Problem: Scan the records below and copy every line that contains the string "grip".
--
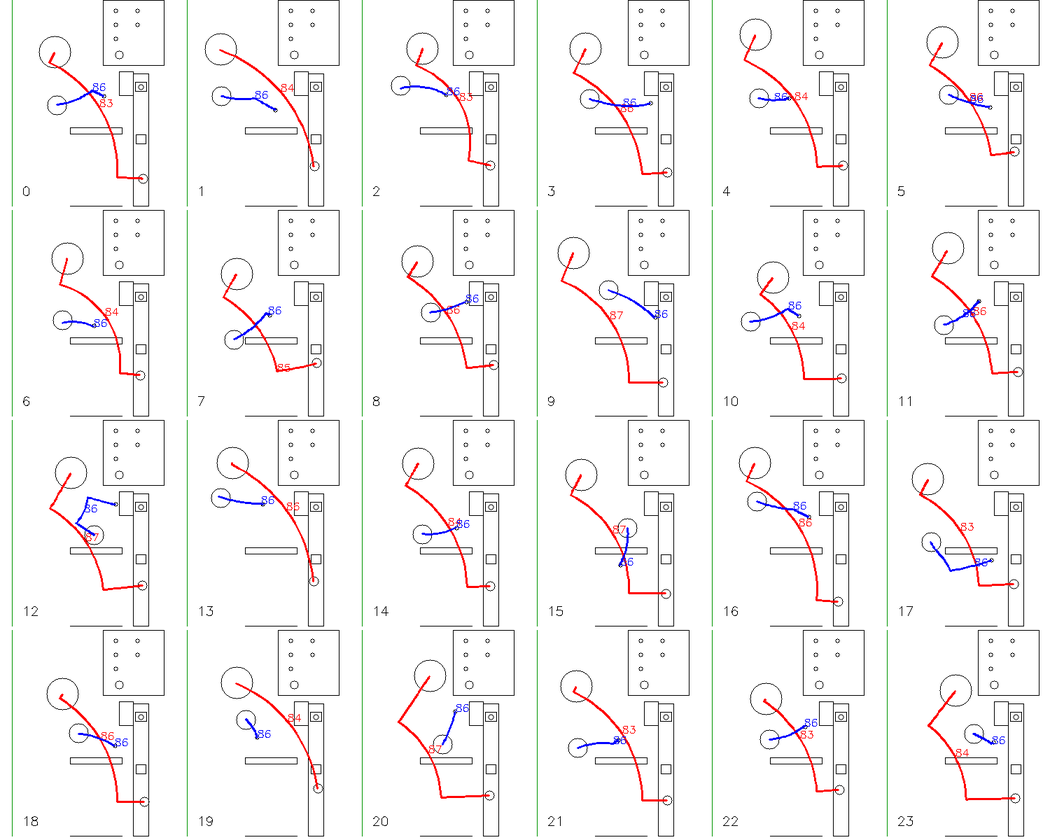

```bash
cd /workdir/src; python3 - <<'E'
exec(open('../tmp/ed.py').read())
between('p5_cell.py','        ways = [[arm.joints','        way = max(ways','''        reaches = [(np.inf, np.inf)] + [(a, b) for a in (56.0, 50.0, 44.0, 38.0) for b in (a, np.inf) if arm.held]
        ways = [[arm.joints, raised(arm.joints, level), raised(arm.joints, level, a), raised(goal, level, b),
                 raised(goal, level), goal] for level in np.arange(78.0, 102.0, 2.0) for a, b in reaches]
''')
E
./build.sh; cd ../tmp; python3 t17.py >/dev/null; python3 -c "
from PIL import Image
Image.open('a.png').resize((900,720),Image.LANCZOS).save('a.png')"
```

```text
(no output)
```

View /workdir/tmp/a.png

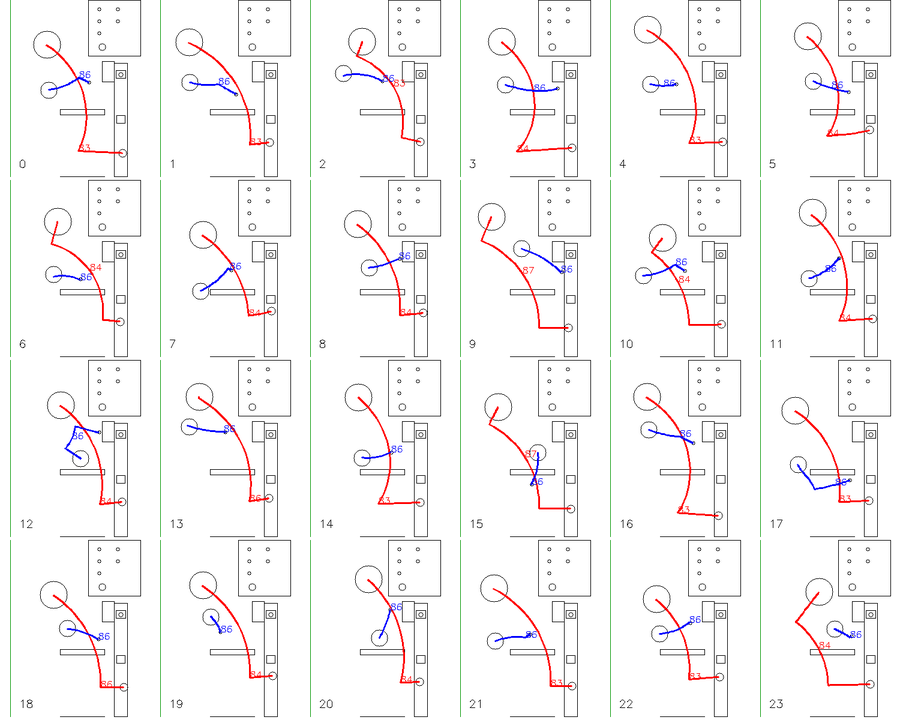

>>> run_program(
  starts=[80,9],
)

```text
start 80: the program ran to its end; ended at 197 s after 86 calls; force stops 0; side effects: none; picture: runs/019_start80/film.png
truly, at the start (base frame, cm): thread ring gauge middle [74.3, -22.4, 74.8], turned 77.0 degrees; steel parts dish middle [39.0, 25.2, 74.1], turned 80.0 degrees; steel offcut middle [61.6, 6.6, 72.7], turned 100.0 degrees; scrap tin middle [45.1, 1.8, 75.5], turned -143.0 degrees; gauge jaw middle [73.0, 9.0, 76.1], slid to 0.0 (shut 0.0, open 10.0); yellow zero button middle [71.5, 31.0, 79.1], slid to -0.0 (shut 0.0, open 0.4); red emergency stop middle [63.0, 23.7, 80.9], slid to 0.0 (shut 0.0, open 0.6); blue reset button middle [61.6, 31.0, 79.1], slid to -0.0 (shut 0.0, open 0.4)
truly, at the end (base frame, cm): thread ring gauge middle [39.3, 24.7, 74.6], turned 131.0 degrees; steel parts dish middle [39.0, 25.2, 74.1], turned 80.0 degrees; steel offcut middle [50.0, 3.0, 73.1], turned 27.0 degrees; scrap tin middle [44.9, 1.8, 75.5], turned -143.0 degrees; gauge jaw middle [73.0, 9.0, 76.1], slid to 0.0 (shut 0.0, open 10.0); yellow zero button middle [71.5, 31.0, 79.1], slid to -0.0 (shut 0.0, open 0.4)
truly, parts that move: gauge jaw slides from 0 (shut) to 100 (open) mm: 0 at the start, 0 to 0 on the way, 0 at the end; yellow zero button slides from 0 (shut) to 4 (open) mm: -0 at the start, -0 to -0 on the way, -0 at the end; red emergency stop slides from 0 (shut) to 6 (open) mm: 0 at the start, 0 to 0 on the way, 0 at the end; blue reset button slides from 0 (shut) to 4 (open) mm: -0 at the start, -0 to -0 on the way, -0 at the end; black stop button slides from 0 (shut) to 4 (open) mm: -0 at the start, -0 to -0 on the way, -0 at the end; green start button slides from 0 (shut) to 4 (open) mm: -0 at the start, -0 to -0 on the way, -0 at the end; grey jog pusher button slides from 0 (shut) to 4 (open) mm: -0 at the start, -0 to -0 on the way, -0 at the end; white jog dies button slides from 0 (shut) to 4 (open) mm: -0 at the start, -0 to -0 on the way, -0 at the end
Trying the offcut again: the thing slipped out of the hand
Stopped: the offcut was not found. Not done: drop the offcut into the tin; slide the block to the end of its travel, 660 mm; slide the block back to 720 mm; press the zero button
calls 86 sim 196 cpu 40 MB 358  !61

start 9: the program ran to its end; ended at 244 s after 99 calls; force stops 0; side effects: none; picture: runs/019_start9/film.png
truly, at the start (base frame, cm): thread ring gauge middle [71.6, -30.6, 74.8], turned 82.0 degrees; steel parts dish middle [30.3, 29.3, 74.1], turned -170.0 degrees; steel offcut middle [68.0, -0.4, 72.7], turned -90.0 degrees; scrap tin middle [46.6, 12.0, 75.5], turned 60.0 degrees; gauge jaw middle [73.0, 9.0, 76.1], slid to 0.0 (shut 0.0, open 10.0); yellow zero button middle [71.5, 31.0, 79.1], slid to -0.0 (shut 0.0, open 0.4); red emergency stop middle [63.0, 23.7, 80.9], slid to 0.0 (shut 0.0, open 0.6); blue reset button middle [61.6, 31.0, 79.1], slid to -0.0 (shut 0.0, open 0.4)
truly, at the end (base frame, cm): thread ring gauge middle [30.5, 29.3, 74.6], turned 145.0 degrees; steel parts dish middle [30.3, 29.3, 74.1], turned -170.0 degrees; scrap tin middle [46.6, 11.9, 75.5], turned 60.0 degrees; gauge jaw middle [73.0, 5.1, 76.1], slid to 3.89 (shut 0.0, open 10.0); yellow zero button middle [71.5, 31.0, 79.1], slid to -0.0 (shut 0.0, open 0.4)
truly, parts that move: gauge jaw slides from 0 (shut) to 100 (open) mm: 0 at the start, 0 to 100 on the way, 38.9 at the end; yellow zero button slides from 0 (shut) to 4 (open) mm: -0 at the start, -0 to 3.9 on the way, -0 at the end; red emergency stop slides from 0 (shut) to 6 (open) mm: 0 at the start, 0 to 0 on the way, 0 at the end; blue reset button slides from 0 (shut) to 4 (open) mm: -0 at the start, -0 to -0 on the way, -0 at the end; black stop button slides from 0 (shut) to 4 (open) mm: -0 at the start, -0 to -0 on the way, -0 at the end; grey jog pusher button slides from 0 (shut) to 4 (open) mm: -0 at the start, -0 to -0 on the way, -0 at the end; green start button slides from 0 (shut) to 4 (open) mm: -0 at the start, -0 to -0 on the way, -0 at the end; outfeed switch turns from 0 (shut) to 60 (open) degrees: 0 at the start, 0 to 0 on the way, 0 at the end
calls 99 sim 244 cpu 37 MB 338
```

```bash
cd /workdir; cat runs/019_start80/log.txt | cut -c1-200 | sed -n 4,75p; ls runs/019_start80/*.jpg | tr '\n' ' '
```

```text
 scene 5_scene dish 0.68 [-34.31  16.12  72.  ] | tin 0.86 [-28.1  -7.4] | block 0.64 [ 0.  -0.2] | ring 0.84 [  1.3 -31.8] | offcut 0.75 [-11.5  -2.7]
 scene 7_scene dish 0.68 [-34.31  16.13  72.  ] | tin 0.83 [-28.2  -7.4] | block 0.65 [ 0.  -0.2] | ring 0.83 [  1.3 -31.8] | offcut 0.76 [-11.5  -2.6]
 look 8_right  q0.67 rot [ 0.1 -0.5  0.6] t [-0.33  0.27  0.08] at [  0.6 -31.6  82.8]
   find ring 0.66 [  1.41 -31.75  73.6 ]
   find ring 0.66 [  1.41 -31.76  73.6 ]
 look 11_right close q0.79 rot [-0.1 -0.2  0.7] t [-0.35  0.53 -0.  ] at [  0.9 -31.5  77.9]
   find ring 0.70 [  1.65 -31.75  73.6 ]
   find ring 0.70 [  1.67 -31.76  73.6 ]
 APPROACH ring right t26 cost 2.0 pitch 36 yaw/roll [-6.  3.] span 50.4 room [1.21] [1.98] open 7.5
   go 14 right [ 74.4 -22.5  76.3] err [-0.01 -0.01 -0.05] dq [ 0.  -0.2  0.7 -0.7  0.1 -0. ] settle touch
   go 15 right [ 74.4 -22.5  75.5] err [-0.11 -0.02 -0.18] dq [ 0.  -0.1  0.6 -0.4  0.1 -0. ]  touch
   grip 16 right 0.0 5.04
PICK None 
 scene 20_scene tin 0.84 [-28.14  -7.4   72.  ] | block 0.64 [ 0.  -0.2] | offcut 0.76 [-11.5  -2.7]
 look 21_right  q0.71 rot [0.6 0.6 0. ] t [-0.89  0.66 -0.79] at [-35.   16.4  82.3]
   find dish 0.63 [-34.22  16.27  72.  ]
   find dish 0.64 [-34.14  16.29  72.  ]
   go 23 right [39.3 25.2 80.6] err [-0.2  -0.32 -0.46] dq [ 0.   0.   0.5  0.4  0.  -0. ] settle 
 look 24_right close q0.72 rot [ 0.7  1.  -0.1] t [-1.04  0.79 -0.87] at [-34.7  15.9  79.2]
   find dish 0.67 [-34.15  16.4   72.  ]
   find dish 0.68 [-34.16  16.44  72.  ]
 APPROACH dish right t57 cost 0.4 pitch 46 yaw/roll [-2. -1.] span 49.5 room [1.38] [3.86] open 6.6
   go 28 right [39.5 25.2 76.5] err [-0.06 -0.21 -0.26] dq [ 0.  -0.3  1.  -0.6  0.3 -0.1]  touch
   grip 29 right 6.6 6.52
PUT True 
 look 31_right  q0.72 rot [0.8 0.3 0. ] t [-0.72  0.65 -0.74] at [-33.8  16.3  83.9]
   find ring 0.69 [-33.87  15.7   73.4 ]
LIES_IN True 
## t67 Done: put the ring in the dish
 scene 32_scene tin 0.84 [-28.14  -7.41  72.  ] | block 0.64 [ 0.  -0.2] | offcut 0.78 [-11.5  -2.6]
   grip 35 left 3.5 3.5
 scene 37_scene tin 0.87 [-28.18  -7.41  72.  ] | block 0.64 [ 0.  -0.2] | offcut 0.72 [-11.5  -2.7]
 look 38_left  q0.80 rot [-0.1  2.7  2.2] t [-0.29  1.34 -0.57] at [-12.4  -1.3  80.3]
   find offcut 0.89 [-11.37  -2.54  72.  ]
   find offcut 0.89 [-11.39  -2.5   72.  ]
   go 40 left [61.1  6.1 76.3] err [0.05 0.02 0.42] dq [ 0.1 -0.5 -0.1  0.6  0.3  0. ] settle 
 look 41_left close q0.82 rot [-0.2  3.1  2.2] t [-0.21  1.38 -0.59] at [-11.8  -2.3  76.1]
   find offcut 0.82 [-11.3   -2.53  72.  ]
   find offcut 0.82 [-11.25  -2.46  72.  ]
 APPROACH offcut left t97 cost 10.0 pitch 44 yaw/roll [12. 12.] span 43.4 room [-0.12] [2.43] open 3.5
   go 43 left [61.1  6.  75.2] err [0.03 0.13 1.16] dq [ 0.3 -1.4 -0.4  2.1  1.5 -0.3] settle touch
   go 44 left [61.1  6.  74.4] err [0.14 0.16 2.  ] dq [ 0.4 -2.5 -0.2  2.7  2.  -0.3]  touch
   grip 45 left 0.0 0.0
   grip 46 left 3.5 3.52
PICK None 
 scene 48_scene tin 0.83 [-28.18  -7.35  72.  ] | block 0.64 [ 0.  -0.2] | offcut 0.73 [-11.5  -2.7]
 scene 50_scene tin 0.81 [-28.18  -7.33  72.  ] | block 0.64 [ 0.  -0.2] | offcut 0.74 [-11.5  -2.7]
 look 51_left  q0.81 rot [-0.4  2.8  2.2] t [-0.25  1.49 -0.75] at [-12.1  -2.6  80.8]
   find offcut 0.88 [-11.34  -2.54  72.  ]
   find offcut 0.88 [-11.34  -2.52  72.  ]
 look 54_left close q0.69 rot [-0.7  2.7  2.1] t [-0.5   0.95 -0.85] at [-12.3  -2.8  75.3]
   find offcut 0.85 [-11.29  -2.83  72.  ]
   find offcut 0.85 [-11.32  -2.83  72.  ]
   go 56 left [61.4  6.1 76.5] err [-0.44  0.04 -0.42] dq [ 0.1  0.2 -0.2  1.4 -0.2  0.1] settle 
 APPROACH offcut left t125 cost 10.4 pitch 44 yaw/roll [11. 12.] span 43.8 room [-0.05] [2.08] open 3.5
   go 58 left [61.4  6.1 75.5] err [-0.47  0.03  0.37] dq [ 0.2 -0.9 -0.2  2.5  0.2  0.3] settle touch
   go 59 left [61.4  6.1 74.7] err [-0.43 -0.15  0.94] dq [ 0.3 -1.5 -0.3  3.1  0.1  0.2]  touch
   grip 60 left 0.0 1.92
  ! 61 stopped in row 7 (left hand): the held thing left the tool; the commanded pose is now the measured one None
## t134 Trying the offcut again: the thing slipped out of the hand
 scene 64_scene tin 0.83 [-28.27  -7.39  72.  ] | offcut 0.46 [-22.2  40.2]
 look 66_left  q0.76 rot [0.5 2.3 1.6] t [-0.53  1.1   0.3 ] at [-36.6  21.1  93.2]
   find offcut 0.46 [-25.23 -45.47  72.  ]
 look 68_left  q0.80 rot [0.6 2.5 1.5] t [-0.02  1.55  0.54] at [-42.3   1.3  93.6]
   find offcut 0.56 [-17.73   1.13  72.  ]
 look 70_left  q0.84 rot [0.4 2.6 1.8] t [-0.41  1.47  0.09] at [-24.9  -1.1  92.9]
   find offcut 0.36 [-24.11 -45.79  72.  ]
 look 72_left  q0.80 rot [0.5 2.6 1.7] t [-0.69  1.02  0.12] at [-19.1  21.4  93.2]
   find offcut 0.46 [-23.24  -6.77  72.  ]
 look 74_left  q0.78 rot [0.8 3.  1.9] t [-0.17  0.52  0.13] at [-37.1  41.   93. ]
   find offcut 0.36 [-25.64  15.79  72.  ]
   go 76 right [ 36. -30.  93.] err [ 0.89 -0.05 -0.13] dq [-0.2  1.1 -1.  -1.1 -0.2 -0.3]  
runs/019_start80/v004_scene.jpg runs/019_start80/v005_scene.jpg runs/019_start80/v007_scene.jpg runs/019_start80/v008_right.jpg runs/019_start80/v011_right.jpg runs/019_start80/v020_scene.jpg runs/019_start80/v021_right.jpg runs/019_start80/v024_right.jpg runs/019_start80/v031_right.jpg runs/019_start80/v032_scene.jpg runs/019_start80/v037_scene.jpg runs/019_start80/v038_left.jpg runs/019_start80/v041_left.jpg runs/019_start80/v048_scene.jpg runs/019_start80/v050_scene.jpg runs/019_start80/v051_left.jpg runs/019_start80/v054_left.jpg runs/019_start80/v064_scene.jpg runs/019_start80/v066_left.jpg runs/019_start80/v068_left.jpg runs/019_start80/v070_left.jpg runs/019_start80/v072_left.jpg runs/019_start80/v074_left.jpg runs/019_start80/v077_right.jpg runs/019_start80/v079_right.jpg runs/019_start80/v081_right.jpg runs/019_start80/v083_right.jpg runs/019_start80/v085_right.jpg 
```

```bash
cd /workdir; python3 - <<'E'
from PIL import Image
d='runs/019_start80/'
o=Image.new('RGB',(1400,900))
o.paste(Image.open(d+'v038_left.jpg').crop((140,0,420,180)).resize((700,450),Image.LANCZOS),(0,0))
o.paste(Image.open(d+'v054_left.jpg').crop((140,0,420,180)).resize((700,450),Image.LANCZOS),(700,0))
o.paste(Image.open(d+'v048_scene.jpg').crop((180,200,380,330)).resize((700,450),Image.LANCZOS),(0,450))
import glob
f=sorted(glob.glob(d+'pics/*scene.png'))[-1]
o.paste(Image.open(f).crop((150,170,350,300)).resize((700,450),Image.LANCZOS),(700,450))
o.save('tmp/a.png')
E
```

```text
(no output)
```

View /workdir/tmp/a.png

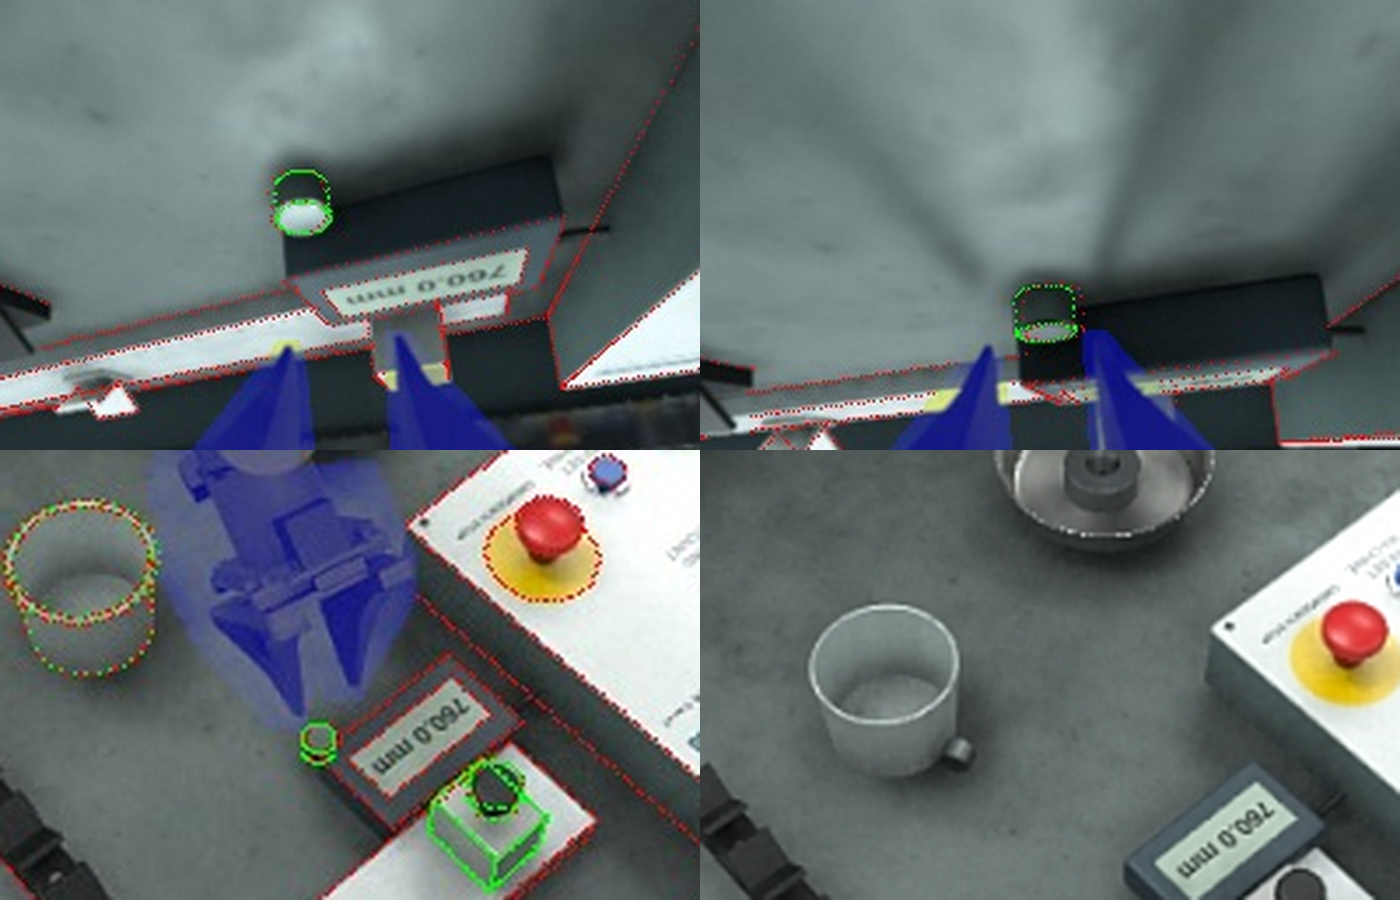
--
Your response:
   grip 16 right 0.0 5.04
   grip 29 right 6.6 6.52
   grip 35 left 3.5 3.5
   grip 45 left 0.0 0.0
   grip 46 left 3.5 3.52
   grip 60 left 0.0 1.92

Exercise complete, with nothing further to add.